Тут есть юмор, связанный с положением Джойса в юности, но не он действует на нас в первую очередь. Есть отчаянная горечь по отношению к Ирландии, церкви, всему контексту творчества Джойса и его яростному вкладу в свою писательскую независимость. Я подозреваю, что, подобно тому как Беккет стал писать по-французски, чтобы преодолеть влияние Джойса на свои ранние вещи, сам Джойс в «Поминках по Финнегану» порвал с Шекспировым английским. Этот разрыв был диалектичен, отчасти вдохновлен шекспировскими игрой слов и каламбурами; пир языка в «Бесплодных усилиях любви» — уже чистый Джойс. В процитированном пассаже, кроме пародии на «Атаку легкой бригады» Теннисона[515] (шпилька в адрес Церкви), и отзвука слов Стивена из «Портрета…» («Не буду служить»)[516], есть и злейшая пародия на слова апостола Павла из Первого послания к Коринфянам («Смерть! где твое жало? Ад! где твоя победа?») во взятых в скобки словах о запоздалости, на которые указывает Левин: «(Ад, вот и наши похороны! Зараза, я не поспею на почту!)». Поспели «Поминки…» на почту или нет, пока неясно, но гибель серьезного изучения литературы как литературы, возможно, обрекает на смерть и величайшее достижение Джойса.

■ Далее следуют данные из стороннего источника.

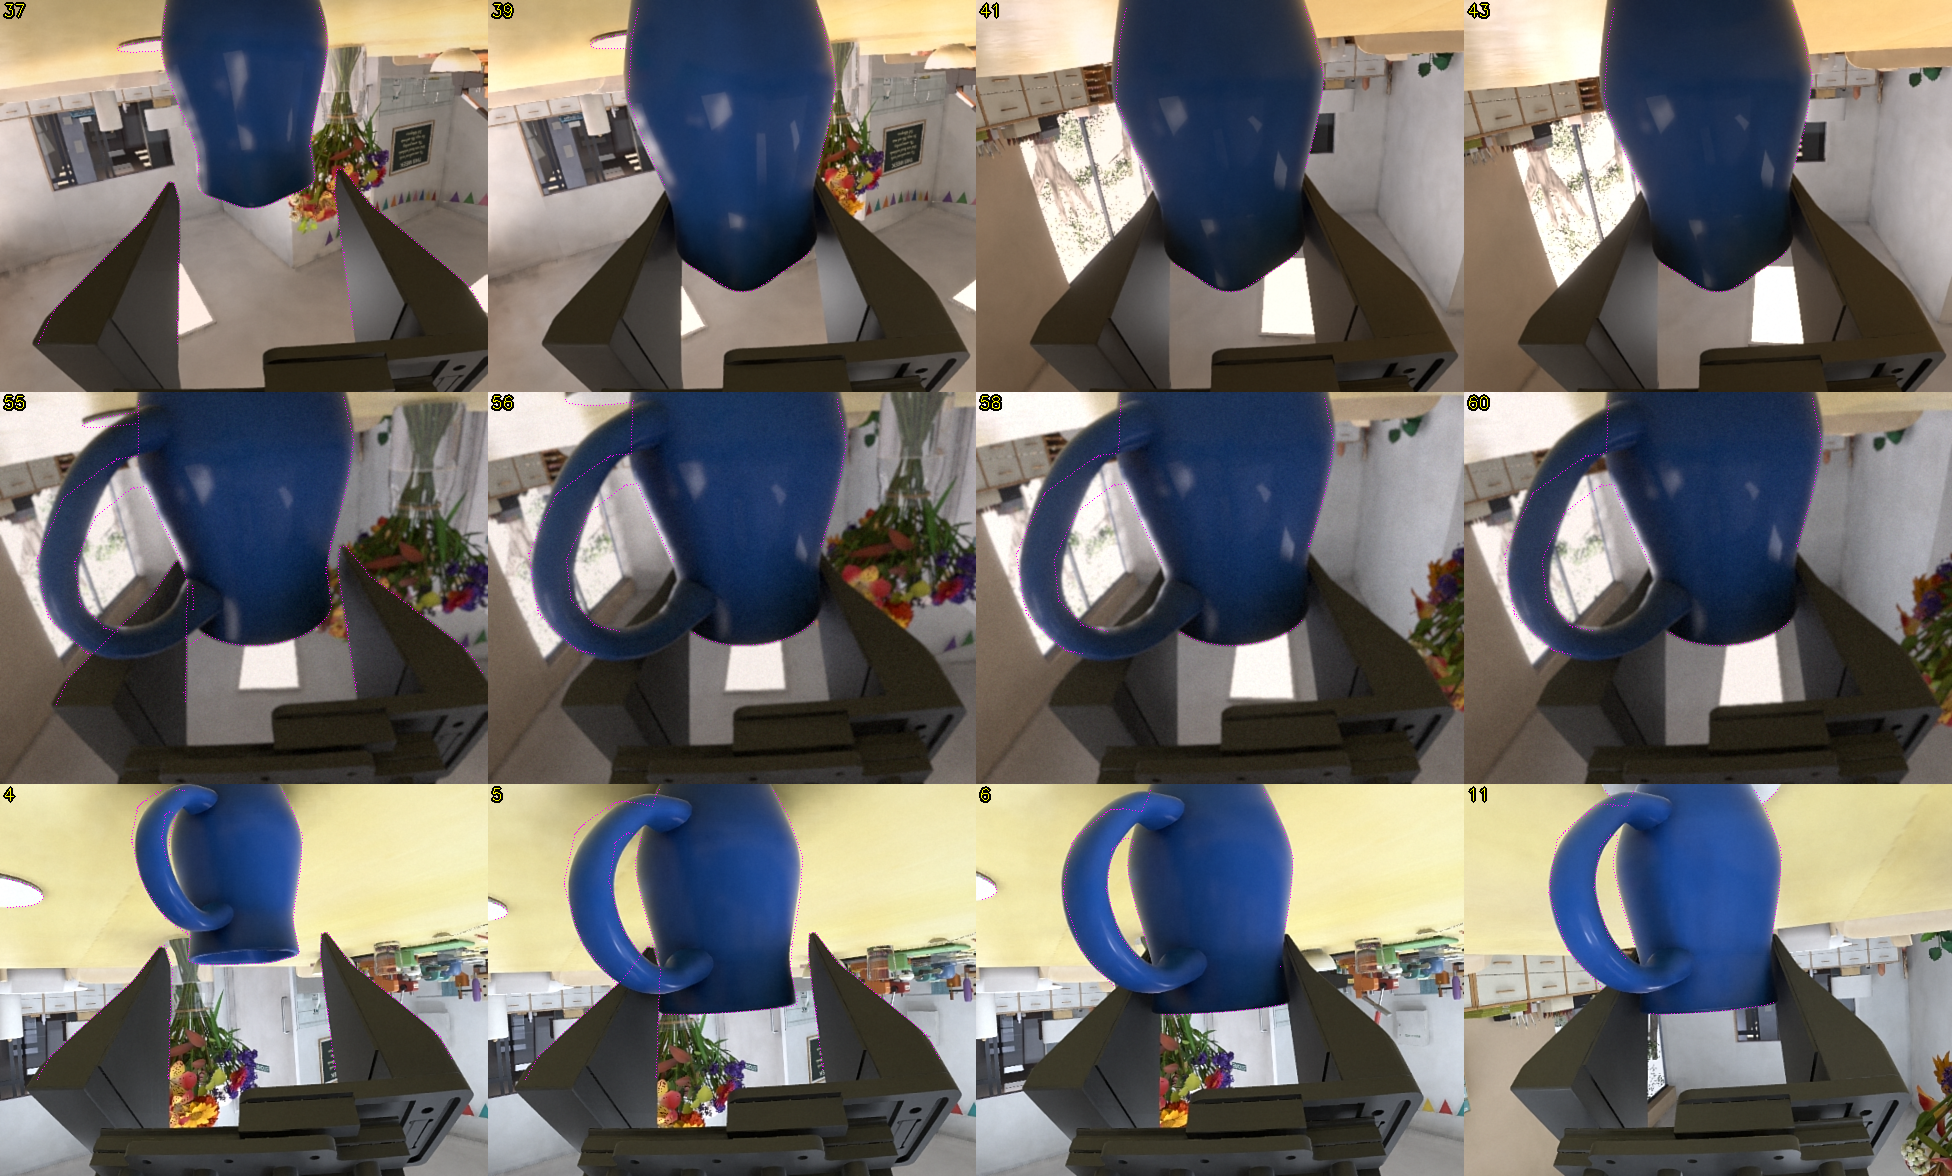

Шекспир в «Поминках…» — главный пример писателя, который поспел на почту, более того — сам сделался почтовой службой. Нам сообщается, что Шем
…не знал другого шелкопера, другого Шагспира, как довершенно отличного от своей полярной анетебезы, так и завеем похожегох (пердон!) на то, что, как ему мнилось или думалось, было тем же, чем был он сам, и что, великие скот, дикийнс и тыкиряй, хотя его обставили лисом к лису, словно крольчицу-пихарицу, со всеми кафейными львицами Блудлона, сайвенгившимися против него, будучи маляпсусом с препылким нравом, дурным грубым отеческим модным печальным безумным медведем со староярмарки тщеславия, — оследствия случая упекли воттекрестословицу в постпозицию, — замарашка, замараха, наизамарах ивсетакое-прочее, если склад будет в лад и длиния его жизни продлится, он сотрет висякого неясытеля английского, мультафонически выражаясь, с яйца земли.
Тут есть подконтрольная агрессия в отношении Шекспира и глубокое желание поиграть в замену английского на наречие «Поминок…», язык преступника, как сказал бы Джойс[517], который отменяет английских писателей XIX века (скот, дикийнс и тыкиряй: Скотт, Диккенс и Теккерей) и является одновременно антитезой Шекспиру и Шекспиром в виконианском обращении вспять. Отголосок слов Суинберна о Вийоне («Вийон — имя нашего печального, дурного, радостного, безумного брата»)[518] уместен в достаточно неубедительном изображении Джойсом своей мягкой, польдианской сущности в виде литературного преступника, Рембо или Вийона. Обмолвки тут, как и везде в «Поминках…», делаются по-шекспировски навязчивыми, словно Джойса можно было принять за одержимого языком Шекспира «Бесплодных усилий любви». Как и во многих других местах «Поминок…», свежесть впечатления тут более чем искупает темноты, даже если Джойс и не всегда поднимается в рай по ступеням удивленья[519].